Время, отведённое на самостоятельную, пролетело крайне быстро. «Перед смертью не надышишься», — решила я и, накатав в верхнем углу размашистое «Романова», я сдала практически пустой листочек. Остаток урока, наоборот, тянулся непростительно долго: Инночка включила нам какой-то видос, в который дядька с противным голосом вещал про образование прилагательных. Я легла на парту, скрестив руки и уткнувшись в них носом. Видос я не смотрела, плавая где-то в своих мыслях, правый бок, со стороны Ромы, странно покалывало, словно в предчувствии чего-то… Но всякий раз, стоило поднять голову, мой взгляд сам натыкался на Чернова, сидевшего с абсолютно безучастным видом. Он, с прямой, как палка, спиной, смотрел на экран, однако ощущение было такое, что и слова оттуда не воспринимал. Наконец, за пару минут до звонка, Инна Алексеевна решила всё-таки включить режим педагога и объявила на весь класс:
— А теперь оценки за самостоятельную. Елисеев — три, Лапина…

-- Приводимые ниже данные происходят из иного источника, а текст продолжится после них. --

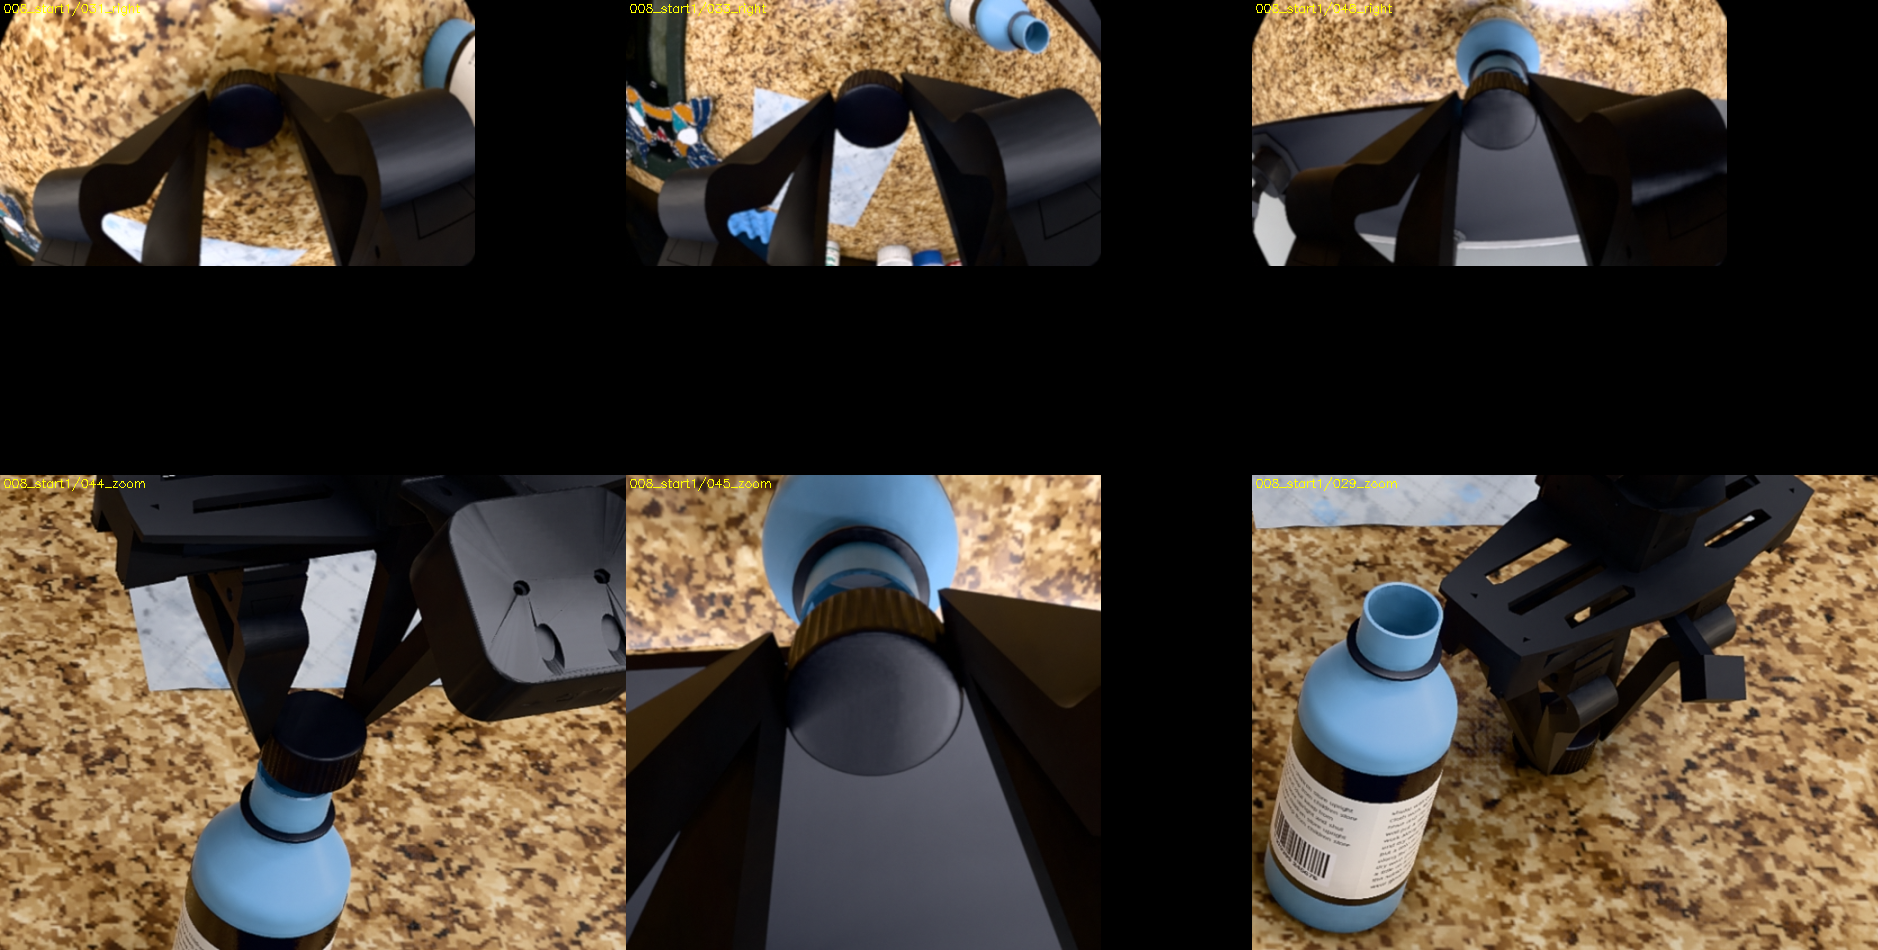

Подумала, что сегодня меня ожидает вторая двойка за день. Замечательное начало учебного года.
— … Романова — пять.
Моя челюсть медленно поползла вниз. Я даже заподозрила Инночку в том, что она ставила нам оценки на отвали, но дальше последовал уж совсем шок-контент, когда англичанка оторвала свой взор от листочка с записями:
— Чернов, тебя не учили, что подписывать работу именем «Ромочка» как минимум неприлично?